E prima ancora, nel triennio 2008-2010, la coltivazione di questo vitigno è stata sperimentata nei Colli Euganei e nell’Isola veneziana di Sant’Erasmo per valutarne l’idoneità alla produzione.
E il 3 marzo 2012 la Dorona Veneziana, su iniziativa della Regione Veneta, è stata iscritta al Catalogo Nazionale della Vite e del Vino diventando nuovamente idonea alla coltivazione in tutto il Triveneto, nelle IGT Trevenezie, Veneto Orientale, Venezia.

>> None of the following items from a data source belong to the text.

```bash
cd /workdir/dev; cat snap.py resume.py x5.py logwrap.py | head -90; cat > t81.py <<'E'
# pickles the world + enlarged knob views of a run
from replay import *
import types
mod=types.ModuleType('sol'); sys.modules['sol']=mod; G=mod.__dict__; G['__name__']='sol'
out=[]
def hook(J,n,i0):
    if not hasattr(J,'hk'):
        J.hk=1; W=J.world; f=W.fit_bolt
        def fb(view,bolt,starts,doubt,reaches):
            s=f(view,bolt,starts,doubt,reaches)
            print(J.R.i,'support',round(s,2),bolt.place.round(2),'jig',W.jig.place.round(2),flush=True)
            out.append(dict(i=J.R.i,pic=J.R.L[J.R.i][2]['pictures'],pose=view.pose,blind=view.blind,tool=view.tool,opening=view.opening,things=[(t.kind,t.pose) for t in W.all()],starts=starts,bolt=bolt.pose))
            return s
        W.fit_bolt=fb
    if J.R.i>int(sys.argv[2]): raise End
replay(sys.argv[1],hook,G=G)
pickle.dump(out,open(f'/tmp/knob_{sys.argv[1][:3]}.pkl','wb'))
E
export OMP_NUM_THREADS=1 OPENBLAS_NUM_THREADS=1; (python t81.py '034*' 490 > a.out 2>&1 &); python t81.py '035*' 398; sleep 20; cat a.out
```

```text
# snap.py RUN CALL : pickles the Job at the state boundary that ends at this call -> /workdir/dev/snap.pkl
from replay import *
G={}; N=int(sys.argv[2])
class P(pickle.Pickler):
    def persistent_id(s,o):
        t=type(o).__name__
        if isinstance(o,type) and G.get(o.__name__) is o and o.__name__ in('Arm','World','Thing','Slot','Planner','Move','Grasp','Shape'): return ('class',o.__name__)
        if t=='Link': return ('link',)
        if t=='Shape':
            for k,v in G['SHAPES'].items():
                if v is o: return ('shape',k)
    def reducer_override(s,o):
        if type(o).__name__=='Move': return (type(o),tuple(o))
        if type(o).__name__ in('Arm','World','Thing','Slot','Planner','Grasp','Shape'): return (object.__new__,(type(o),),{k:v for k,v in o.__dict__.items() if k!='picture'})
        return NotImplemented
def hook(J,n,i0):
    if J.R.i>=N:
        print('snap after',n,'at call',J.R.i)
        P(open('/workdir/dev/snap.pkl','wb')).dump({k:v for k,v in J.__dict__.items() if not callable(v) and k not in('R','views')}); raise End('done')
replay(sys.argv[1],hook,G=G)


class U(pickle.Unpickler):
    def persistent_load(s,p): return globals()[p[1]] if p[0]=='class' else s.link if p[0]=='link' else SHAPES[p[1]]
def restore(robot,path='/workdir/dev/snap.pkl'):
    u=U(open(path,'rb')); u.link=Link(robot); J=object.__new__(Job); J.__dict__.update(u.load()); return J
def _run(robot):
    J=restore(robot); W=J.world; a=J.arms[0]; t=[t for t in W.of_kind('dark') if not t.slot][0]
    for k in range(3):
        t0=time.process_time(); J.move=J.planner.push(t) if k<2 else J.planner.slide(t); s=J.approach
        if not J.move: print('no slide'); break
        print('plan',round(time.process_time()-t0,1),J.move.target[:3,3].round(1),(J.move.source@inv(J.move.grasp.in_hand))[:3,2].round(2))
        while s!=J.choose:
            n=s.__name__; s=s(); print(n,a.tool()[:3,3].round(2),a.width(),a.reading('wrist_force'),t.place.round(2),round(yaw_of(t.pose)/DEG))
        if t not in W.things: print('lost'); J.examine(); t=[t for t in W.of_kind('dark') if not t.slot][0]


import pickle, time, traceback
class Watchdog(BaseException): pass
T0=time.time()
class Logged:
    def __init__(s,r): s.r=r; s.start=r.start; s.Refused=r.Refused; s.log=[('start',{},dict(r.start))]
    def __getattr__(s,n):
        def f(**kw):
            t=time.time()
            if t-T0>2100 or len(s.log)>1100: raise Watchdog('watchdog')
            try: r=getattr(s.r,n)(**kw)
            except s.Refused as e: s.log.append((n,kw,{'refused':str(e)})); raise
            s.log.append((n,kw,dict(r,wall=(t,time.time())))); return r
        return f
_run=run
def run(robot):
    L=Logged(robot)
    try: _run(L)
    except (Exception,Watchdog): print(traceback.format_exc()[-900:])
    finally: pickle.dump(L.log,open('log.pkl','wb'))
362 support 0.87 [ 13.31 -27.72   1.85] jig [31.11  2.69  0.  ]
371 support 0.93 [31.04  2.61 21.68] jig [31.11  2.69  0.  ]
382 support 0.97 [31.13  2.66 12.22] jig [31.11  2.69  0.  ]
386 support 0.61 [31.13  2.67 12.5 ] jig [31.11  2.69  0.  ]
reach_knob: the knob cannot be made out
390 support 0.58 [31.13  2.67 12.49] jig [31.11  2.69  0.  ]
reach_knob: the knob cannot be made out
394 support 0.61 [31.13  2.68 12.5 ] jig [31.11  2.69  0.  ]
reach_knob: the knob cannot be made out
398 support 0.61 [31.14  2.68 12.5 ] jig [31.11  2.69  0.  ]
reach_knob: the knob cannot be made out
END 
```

Il Pagus Claudiensium: un vino dallo stile unico
Un interessante stile di vinificazione di questa uva è possibile trovarlo ai piedi del lago di Garda, a Lazise, già nella provincia Veronese, dove l’azienda Bergamini ha pensato di vinificare l’uva bianca in rosso lasciando il mosto a contatto con le vinacce per arricchirsi dei colori, profumi, aromi della buccia. Insomma, un orange wine.
Il risultato è un vino, il Pagus Claudiensium, con percezioni di tabacco da pipa, resina, pan di spagna e albicocca. Un prodotto corposo, elegante e strutturato, tanto originale da lasciare il segno fin dal primo assaggio e da colpire per la complessità e piacevolezza. Ottimo per accompagnare piatti di pesce, formaggi stagionati e salumi. Ma anche come vino da gustare in una serata tra amici, lasciandolo evolvere nel bicchiere per coglierne tutte le sfumature.